Understandable as this outlook is, nothing can be more false from the standpoint of constitutional law of a working democracy. The social contract that keeps a democratic society healthy and working is for everybody to place their faith in the law that is institutionalized in the constitution, and if any law needs to be changed or dropped, it against has to be by the prescribed procedures of the same constitutional law. The democratic constitution is an institution which can alter itself as per institutionally established will of its people. The faith is also only if everybody, including the State and its machineries, keep by the standard set by the constitution, will democracy work and democratic justice, and peace that is its reward, become the norm. By this constitutional law and by the democratic jurisprudence anywhere in the free world, killing in custody without trial by a competent court, is crime. Since insurgency is a law and order problem by the Indian State’s own insistence, there can be no other way than for its constitution law to arbiter any matter arising out of it. If on the other hand, this was to be treated as war, then international laws that define acceptable conducts of war, would come to apply, and though custodial killing would still be considered war crimes, there would differences in the acceptable standards of violent means used.

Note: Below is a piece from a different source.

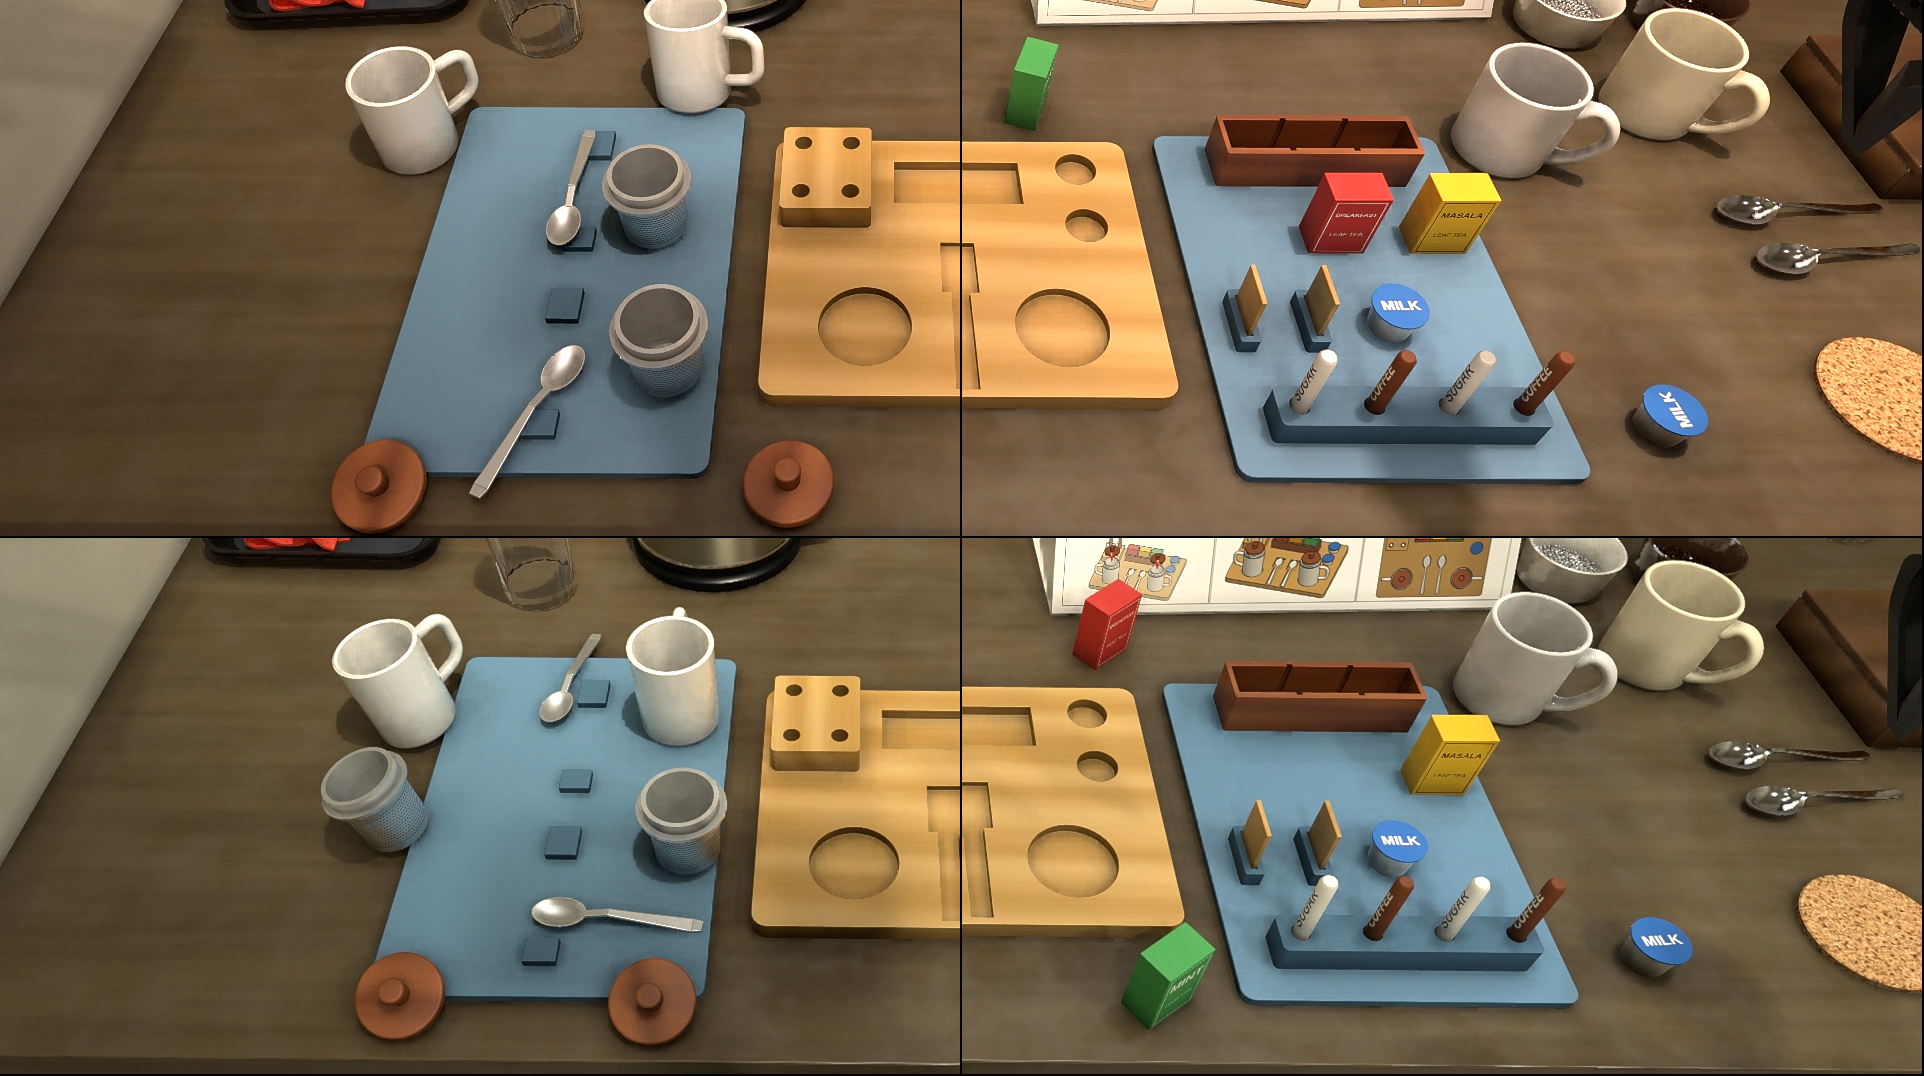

Crimes of civil wars have always been difficult to arbiter in history. But there have been exemplary approaches, and none so magnanimous and effective than in South Africa, all thanks to some enlightened leadership, most of all that of Nelson Mandela. The Nobel Prize for Peace winner came out with the notion of a “Truth and Reconciliation Commission” to first establish the truth of all the crimes committed, and for those who are genuinely remorseful think of a new retributory norm informed by forgiveness. Another great South African, Bishop Desmond Tutu, 15 years Mandela’s junior, in his book “No Future Without Forgiveness” describes Mandela’s justice as “restorative justice” and not “retributive justice” for the latter in the aftermath of severe and violent civil wars would tear apart the societies even further. Restorative justice on the other hand is served “when efforts are being made to work for healing, for forgiveness and for reconciliation.” This does not however mean war crimes will be forgiven just because the criminals confess. But it does mean their penalties will be more moderate and humane. In some ways, we have seen how “Truth and Reconciliation” works in the manner the public were willing to forgive the hard core killer, head constable Th. Herojit, all because he found remorse and publicly confessed the wrongs he did. He will remain a criminal in the eye of the law for all he did, but morally he has been absolved to a great degree in the eye of the ordinary people, of the revulsion he would have been burdened with had he not repented. The Supreme Court has in this case indicated it is aware of the moral dilemma this case would be torn by, and has even suggested an approach based on “Truth and Reconciliation”. The CBi hence should take the cue, and for now work to establish the truth first. Leave the penalty to the Supreme Court pronounces, if any is found to deserve it, but this will likely be informed by the spirit of Mandela. There probably is no other way. There is however one more foreseeable problem. Truth and reconciliation represents a mellowing down of animosity, and the need to buy lasting peace through forgiveness at the end of a violent internal strife. In Manipur’s case, the strife is far from over yet.